State v. Galindo

968 So. 2d 1102, 2007 WL 3015256
CourtLouisiana Court of Appeal
DecidedOctober 3, 2007
Docket2006-KA-1090
StatusPublished
Cited by26 cases

This text of 968 So. 2d 1102 (State v. Galindo) is published on Counsel Stack Legal Research, covering Louisiana Court of Appeal primary law. Counsel Stack provides free access to over 12 million legal documents including statutes, case law, regulations, and constitutions.

Bluebook
State v. Galindo, 968 So. 2d 1102, 2007 WL 3015256 (La. Ct. App. 2007).

Opinion

968 So.2d 1102 (2007)

STATE of Louisiana
v.
Danny GALINDO.

No. 2006-KA-1090.

Court of Appeal of Louisiana, Fourth Circuit.

October 3, 2007.

*1105 Eddie J. Jordan, Jr., District Attorney of Orleans Parish, David S. Pipes, Assistant District Attorney of Orleans Parish, New Orleans, LA, for Plaintiff/Appellee.

Laurie A. White, Autumn Town, Laurie White & Associates, LLC, New Orleans, LA, and Gary Bizal, Pierce & Bizal, New Orleans, LA, for Defendant/Appellant.

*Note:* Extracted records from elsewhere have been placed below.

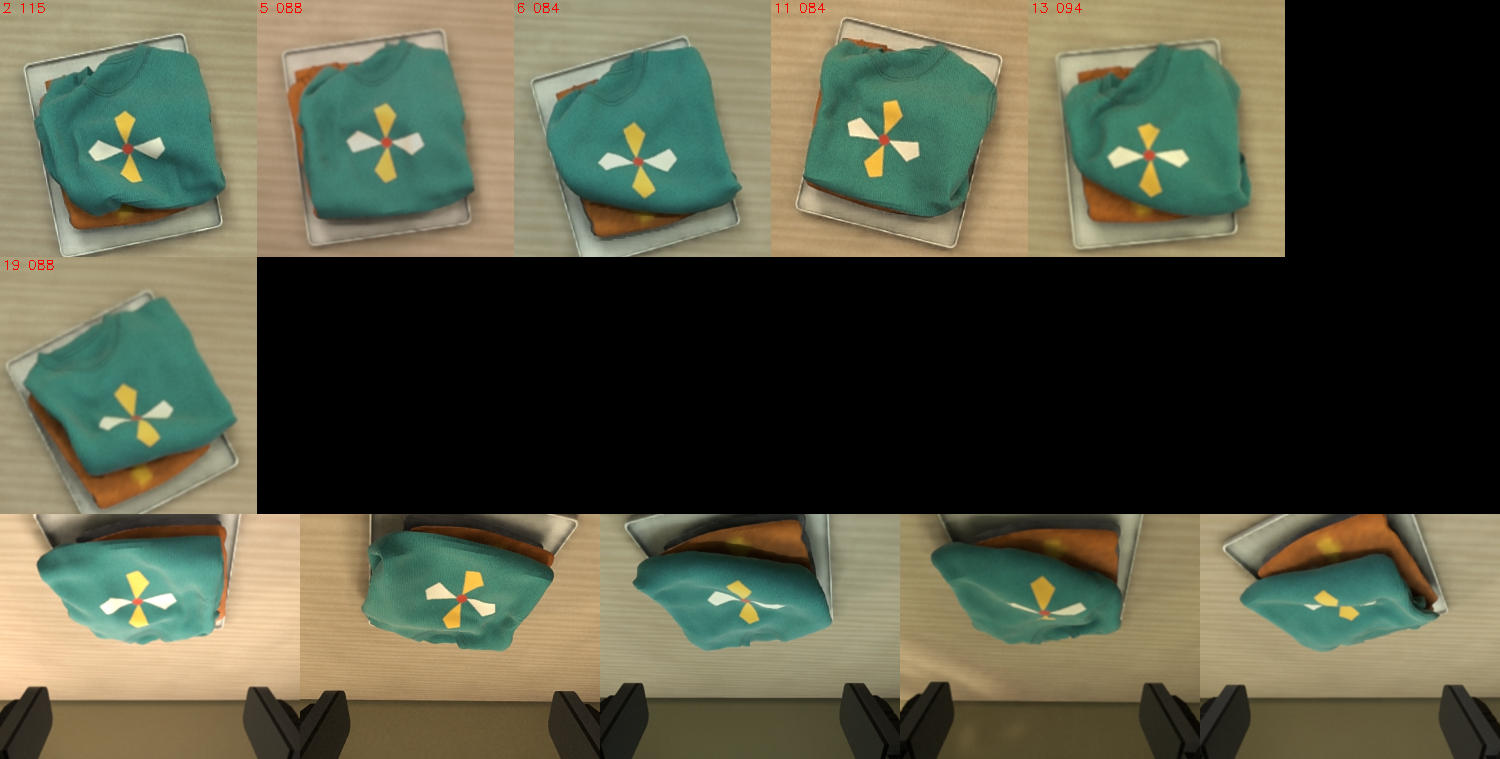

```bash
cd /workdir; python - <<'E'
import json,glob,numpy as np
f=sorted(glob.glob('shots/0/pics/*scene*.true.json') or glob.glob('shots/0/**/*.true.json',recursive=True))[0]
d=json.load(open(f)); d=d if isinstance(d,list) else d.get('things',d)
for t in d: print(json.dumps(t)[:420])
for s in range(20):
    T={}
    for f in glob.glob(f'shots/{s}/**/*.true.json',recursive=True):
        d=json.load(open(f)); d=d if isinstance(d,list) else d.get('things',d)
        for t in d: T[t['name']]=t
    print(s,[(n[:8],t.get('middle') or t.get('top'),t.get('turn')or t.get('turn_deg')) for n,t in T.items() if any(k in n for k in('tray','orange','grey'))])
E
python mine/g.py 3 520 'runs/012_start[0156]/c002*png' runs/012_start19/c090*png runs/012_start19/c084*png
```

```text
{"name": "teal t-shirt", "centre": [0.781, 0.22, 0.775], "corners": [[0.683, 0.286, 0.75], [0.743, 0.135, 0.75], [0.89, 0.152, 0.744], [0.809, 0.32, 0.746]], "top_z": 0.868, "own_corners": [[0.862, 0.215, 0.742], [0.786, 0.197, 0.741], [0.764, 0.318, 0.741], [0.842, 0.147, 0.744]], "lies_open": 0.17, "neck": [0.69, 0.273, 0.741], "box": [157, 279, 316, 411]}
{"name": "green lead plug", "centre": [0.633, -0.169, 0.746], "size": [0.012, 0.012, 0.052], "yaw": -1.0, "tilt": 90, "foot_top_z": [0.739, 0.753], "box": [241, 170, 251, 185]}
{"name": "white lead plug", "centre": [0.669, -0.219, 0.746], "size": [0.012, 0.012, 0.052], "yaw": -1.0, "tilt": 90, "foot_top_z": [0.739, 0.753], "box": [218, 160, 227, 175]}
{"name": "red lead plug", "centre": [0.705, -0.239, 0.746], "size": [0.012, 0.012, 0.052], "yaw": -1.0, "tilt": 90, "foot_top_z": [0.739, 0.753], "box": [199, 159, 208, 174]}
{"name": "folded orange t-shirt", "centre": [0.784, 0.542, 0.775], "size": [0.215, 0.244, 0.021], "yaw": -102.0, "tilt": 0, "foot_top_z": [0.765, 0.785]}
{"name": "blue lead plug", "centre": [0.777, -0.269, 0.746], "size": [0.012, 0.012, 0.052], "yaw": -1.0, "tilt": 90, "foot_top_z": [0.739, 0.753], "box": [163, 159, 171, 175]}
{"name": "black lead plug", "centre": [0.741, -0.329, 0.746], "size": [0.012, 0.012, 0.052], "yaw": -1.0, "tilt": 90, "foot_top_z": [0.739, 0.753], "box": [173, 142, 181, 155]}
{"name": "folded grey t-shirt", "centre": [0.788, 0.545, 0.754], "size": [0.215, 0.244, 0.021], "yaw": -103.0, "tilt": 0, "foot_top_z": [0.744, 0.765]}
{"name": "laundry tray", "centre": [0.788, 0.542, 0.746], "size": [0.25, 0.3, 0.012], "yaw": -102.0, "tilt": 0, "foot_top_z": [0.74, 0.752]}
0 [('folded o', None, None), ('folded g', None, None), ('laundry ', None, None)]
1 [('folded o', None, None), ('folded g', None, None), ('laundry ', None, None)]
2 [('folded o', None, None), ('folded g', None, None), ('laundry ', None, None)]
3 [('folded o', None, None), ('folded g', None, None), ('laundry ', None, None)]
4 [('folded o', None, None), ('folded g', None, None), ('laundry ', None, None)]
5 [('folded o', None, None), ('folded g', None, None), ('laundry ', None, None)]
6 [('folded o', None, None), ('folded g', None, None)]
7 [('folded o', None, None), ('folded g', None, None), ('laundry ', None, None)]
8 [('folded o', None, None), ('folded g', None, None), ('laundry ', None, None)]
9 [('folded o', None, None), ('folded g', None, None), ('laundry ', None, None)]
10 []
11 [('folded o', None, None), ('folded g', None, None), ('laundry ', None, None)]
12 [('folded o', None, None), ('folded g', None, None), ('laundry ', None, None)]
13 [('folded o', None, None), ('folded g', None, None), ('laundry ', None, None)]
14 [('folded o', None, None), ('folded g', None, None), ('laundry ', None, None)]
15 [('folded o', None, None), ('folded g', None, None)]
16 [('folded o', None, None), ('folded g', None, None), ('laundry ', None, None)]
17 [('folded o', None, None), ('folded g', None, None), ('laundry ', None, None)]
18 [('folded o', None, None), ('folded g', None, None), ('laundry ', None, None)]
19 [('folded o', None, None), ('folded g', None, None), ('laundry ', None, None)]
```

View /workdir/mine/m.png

Court composed of Judge JAMES F. McKAY III, Judge LEON A. CANNIZZARO JR., and Judge ROLAND L. BELSOME.

JAMES F. McKAY III, Judge.

STATEMENT OF THE CASE

On January 10, 2005, the State filed a bill of information charging the defendant-appellant Danny Galindo with one count of violating La. R.S. 14:43.1 relative to sexual battery. The defendant entered a not guilty plea at his arraignment on January 19, 2005. On April 19, 2005, the defendant was tried and convicted by a six-person jury. On April 22, 2005, new counsel enrolled, and on May 6, 2005 a motion for new trial was filed. The trial court denied the motion on May 19th. After hearing testimony on August 19, 2005, the court sentenced the defendant to serve six years at hard labor and ordered that he comply with the sexual offender registration law. The defendant subsequently filed a motion to reconsider sentence which was denied by the trial court on August 26, 2005. On the same date, the court amended the defendant's sentence to direct that it be served without the benefit of probation, parole, or suspension of sentence.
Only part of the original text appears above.